Fronteiras da Terapia Cognitiva

Regina Christina Wielenska

Doutora em Psicologia Experimental, Instituto de Psicologia, Universidade de São Paulo (USP), São Paulo (SP), Brasil

Salkovskis PM, editor. São Paulo: Casa do Psicólogo; 2004. 460 p.

ISBN 85-7396-380-8

Paul Salkovskis, organizador da obra Fronteiras da Terapia Cognitiva, novamente se mostra um pesquisador, docente e terapeuta de primeira linha. A presente obra demonstra o expressivo impacto do trabalho de Aaron Beck, criador da abordagem cognitiva, para a formulação conceitual, pesquisa e prática clínica de transtornos psicológicos e psiquiátricos.

Vários profissionais de renome ofereceram seus conhecimentos especializados, discutindo em profundidade questões conceituais, metodológicas e técnicas da terapia cognitiva, demonstrando, em panorâmica, o amplo alcance do pensamento de Beck para a prática terapêutica. Jovens pesquisadores e terapeutas em formação certamente se beneficiarão com esta leitura.

Ao mesmo tempo, Beck, nesta obra, foi convidado a apresentar e discutir, de maneira sistemática, as mais recentes transformações conceituais da abordagem que criou: o leitor entrará em contato com a noção de "modos" e o conceito de "cargas", caracterizando a abordagem cognitiva como uma teoria em andamento. Beck didaticamente reviu os conceitos originais e propôs os acréscimos que julgou necessários, em compasso com as contingências reguladoras das formulações teóricas. Para ele, os novos conceitos auxiliam na compreensão de fenômenos complexos.

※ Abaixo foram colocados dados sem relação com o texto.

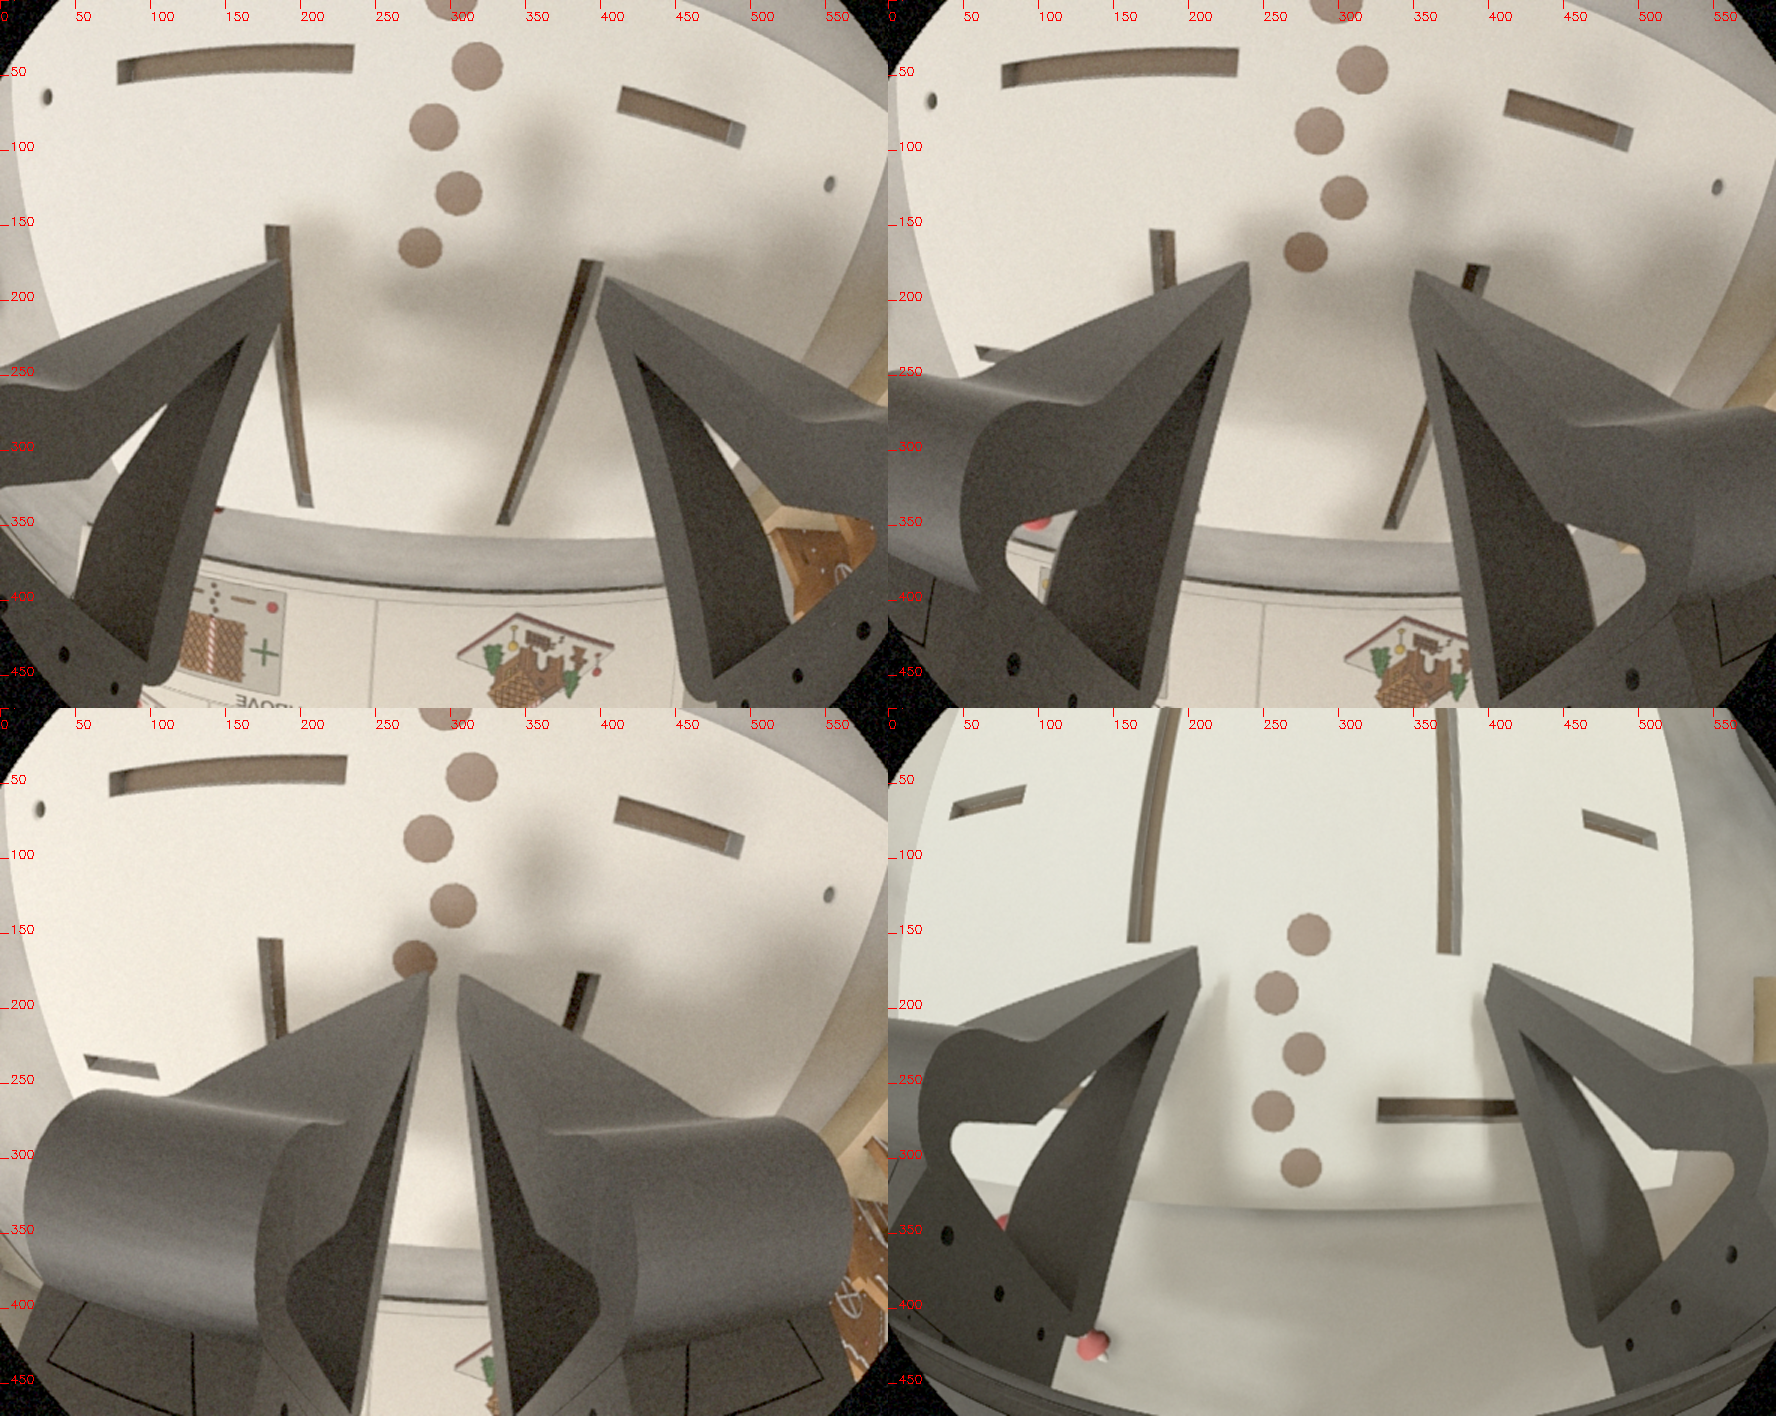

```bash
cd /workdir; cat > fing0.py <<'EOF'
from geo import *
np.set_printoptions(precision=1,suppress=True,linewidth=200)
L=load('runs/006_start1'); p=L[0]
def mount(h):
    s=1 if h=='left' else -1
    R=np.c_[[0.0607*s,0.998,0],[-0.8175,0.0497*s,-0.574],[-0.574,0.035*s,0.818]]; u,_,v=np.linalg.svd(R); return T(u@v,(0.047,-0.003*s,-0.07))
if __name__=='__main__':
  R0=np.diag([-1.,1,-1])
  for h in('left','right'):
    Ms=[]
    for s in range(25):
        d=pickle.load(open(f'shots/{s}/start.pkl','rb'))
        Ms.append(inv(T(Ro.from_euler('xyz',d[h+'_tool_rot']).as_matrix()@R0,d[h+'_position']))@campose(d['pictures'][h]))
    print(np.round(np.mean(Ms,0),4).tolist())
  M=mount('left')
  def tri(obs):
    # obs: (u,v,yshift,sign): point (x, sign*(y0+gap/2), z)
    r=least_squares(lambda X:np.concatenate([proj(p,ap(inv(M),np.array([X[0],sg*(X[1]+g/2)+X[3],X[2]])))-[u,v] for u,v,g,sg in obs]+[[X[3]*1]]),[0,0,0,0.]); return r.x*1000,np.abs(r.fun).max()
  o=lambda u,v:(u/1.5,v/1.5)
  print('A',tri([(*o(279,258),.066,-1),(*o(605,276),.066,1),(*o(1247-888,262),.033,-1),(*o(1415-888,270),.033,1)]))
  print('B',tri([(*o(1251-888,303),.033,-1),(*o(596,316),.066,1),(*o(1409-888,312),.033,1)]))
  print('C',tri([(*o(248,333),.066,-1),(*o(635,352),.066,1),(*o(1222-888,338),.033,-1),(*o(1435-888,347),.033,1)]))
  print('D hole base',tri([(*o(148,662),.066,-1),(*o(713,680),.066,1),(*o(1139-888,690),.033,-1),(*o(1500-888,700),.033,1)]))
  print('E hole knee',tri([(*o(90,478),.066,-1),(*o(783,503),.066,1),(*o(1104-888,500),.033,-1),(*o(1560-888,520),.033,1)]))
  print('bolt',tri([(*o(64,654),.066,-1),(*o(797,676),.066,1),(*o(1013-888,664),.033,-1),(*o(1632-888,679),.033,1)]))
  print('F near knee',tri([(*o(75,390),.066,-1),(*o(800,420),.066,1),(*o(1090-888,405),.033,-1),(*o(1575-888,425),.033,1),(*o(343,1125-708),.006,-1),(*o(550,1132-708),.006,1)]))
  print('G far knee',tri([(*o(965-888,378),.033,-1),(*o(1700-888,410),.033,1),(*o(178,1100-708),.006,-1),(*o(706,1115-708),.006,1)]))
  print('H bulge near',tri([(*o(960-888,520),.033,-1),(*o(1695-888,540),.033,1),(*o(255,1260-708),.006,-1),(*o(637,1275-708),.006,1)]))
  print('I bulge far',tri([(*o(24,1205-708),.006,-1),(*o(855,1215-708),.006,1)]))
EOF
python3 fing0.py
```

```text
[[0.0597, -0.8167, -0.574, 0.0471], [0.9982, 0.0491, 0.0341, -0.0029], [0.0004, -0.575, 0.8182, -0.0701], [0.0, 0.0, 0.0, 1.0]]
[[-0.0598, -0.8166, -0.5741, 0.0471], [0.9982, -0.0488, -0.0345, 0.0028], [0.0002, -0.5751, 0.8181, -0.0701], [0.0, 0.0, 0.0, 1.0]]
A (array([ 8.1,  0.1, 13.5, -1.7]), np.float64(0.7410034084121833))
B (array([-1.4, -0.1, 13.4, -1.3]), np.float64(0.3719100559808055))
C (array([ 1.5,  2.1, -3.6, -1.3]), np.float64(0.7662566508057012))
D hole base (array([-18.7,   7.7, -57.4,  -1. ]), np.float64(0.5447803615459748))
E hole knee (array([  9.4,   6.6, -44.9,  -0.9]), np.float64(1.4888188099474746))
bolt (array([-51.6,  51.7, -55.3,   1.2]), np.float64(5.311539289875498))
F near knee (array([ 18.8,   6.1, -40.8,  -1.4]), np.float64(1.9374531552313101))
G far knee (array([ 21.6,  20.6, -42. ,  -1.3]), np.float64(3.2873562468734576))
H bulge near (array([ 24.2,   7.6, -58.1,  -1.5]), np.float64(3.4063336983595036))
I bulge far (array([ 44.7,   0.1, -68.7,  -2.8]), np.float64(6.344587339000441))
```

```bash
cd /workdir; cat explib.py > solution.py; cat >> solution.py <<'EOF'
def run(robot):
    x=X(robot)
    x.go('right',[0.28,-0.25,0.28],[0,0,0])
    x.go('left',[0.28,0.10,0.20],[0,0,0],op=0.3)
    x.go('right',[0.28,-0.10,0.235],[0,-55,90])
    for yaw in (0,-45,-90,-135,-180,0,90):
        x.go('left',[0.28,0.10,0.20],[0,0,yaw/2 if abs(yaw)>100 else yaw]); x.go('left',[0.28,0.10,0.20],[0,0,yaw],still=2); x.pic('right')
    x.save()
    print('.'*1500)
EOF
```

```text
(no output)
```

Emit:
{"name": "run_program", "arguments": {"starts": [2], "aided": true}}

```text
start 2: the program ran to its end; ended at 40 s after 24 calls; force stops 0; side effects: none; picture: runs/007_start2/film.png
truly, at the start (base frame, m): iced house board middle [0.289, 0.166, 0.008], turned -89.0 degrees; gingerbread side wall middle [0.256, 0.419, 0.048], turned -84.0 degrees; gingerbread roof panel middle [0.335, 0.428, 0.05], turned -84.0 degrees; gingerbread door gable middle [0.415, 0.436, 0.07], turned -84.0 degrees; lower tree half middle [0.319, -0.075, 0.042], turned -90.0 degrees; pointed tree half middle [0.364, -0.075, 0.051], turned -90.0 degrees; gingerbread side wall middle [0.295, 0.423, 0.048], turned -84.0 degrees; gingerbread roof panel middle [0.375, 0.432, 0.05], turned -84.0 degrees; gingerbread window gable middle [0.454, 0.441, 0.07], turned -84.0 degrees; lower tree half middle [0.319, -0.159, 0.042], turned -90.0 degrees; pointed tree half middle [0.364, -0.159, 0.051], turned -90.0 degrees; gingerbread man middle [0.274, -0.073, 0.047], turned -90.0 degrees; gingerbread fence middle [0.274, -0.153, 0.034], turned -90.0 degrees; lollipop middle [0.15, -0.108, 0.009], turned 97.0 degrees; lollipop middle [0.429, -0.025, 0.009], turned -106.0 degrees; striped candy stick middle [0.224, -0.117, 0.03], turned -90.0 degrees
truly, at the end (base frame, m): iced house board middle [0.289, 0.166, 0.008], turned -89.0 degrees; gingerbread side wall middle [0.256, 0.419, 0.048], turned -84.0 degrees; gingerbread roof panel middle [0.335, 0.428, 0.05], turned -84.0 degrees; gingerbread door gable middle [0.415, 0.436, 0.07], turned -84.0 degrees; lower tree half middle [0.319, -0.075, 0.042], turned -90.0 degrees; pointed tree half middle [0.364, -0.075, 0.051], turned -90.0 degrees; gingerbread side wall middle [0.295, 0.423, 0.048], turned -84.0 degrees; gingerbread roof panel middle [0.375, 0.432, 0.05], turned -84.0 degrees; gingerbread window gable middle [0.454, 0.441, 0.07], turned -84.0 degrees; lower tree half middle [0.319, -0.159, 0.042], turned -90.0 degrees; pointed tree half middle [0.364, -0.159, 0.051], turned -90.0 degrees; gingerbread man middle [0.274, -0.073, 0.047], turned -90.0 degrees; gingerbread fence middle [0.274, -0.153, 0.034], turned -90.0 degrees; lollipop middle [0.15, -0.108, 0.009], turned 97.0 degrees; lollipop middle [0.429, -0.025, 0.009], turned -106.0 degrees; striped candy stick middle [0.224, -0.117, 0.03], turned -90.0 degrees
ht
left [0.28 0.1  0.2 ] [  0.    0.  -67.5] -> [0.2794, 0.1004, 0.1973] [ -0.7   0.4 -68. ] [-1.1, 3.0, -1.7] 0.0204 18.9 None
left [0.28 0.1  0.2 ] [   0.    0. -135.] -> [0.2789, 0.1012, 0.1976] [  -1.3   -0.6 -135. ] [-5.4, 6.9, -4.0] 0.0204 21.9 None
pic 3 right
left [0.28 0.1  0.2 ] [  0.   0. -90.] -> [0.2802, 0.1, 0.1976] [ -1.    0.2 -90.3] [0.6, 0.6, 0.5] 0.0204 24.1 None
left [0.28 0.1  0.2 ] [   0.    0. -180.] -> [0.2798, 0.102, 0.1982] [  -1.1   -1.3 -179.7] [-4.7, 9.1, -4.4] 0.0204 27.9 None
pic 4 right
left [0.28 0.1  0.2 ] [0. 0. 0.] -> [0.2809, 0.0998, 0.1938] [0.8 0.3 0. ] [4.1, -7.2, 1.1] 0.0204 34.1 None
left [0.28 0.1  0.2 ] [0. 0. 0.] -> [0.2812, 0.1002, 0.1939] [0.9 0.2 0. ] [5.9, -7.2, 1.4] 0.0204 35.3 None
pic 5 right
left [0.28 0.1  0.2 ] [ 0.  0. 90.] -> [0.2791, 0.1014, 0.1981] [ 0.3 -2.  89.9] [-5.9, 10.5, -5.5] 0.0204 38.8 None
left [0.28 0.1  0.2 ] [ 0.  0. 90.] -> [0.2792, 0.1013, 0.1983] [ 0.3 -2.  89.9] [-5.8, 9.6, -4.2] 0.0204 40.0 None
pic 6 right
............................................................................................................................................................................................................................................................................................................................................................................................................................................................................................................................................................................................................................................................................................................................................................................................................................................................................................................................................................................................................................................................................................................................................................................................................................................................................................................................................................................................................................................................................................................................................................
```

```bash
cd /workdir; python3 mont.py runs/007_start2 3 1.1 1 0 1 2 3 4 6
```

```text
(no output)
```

Em termos gerais, poucos autores dos demais capítulos teceram seus comentários a partir das reformulações conceituais que Beck julgou essenciais. Teasdale foi uma das exceções: no Capítulo 2, assimilou as transformações de Beck, formulou o conceito de Subsistemas Cognitivos Integrativos (SCI) e estabeleceu um paralelo com o conceito de "modos". Parece cedo demais para se proceder à avaliação do impacto dos novos conceitos sobre a prática dos outros pesquisadores e clínicos na abordagem cognitiva e talvez haja um intervalo de tempo entre a elaboração de um conceito e sua disseminação entre a comunidade. Uma explicação alternativa é de que a teoria não precisaria destes acréscimos para responder às demandas clínicas, sob a ótica de seus praticantes.

No Capítulo 4, Clark e Steer avaliam, com rigor e didatismo, as pesquisas disponíveis acerca de validação dos conceitos básicos; evidências favoráveis ao cognitivismo recebem igual atenção que dúvidas e aspectos a esclarecer. Por outro lado, o capitulo de autores respeitados como Weissenburger e Rush decepciona o leitor: discutem a interface mente e cérebro (ou biologia e cognições) com base em pesquisas realizadas apenas até 1993. O intervalo de tempo entre os dados por eles discutidos e a publicação deste capítulo prejudicou sensivelmente a análise realizada.

Há capítulos de extremo valor para a formação de terapeutas, independentemente de serem cognitivos, comportamentais ou de outra abordagem: neles, são detalhadamente apresentadas intervenções clínicas, ensinam-se habilidades do terapeuta (empatia, por exemplo) e diversos problemas clínicos recebem formulações bem estruturadas (tanto em termos de suas variáveis de controle, como das condutas terapêuticas). Nesta categoria, destacam-se (além das contribuições de Salkovskis) os trabalhos de Burns e Auerbach, o capítulo de Padesky, Clark e David, o texto de Chambless e Hope, o de Vitousek, além do capítulo de autoria de Liese e Franz.

Uma questão epistemológica que permaneceu praticamente sem discussão, mas cujos sinais transparecem em vários capítulos, é o estabelecimento de fronteiras e a avaliação da compatibilidade entre o cognitivismo e as abordagens freudiana (ocasionalmente mencionada por outrora estudiosos desta forma de entender o homem) e a comportamental (há quem se apresente como cognitivo, enquanto outros autores não hesitam em escrever seus capítulos com base no que denominam terapia comportamental-cognitiva). Não há respostas prontas e consensuais para esta discussão complexa, de natureza filosófica, conceitual, metodológica e tecnológica. Apenas destaco que, nesta obra de terapia cognitiva, há certamente influência de outras correntes de pensamento, o que pode, ou não, ter ocorrido de maneira consciente e planejada.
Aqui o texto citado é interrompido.